О красоте и безобразии здесь не может быть и речи. Эстетическая и моральная оценка не имеют хождения в произведении Кафки. О художнике Титорелли известно, что он пишет портреты. Сестра Грегора Замзы играет на скрипке — больше ничего мы не знаем. Кафка никогда не ссылается на системы ценностей... Предметы схвачены им с банальной точностью, они видимы, не будучи видимыми; такими они предстают нам в долгом невнимании привычки. Язык Кафки, свободный от какого–либо лиризма, лишает описываемые объекты способности вибрировать. Ведь греза не хочет саму себя предать — “вибрато” показало бы, что мы находимся в области словесного произвола. Кафке достаточно назвать предметы, и вот они — лестницы, двери, комнаты, кровати — уже являются перед нами, четкие, усредненные, в отчетливом свете, который не падает на них извне и который, однако, не производят и они сами. Эти предметы просто есть, без надежды на изменение*. Искусству Кафки удается добиться редкостной вещи — максимально выделить предметы при сохранении их максимальной банальности. Детали у него передаются с безжалостной точностью, ничто не отводится на второй план — кроме вечного первого плана в работах Кафки — даже в “Замке” — ничего нет.

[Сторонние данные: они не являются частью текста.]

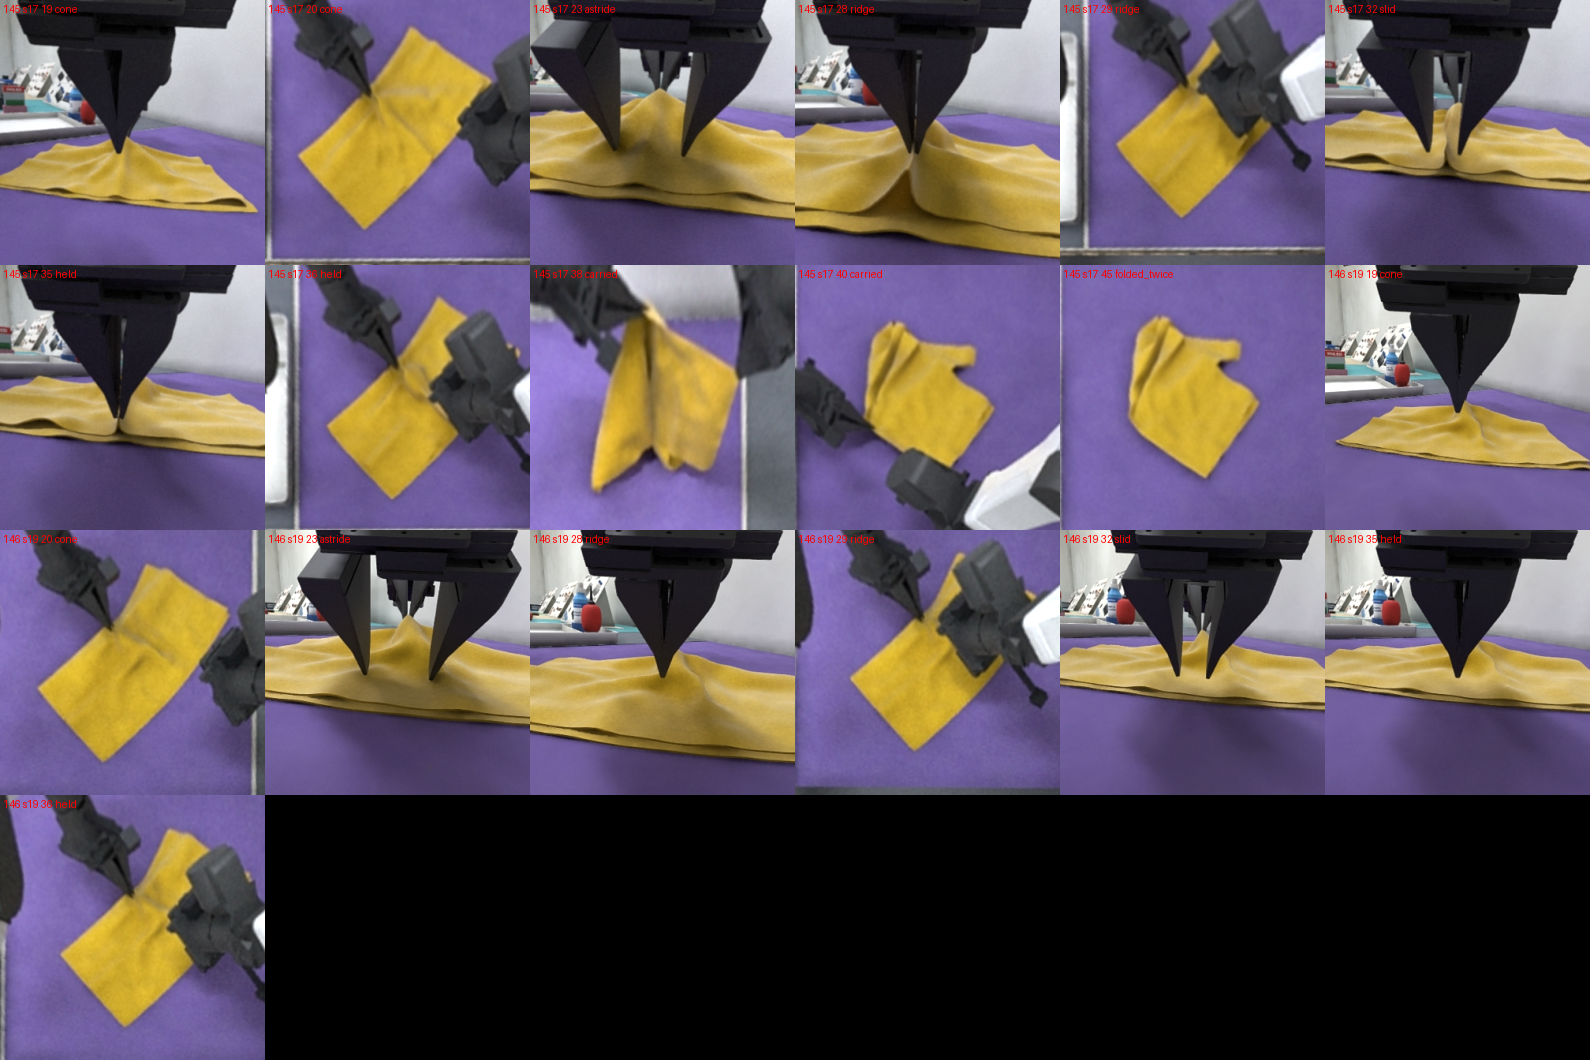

Никакой взгляд, даже самый глубокий и внимательный, не может разбудить в рассматриваемых объектах присутствие: за видимостью не удается разглядеть и спасти реальный предмет, он близок, но его нельзя увидеть.
Над этого рода мечтанием господствуют дневные элементы. Кафке были знакомы грандиозные сооружения современной бюрократии, например залы ожидания, пространство которых измеряется в соответствии с проведенным в них временем и т.д. Мечта об этой дневной реальности есть уже греза, притом страшная греза. Дома, в которых живут эти люди, могли бы в равной мере быть воссозданы с помощью грезы — воссозданы в ломком лабиринте окаменевшей истории.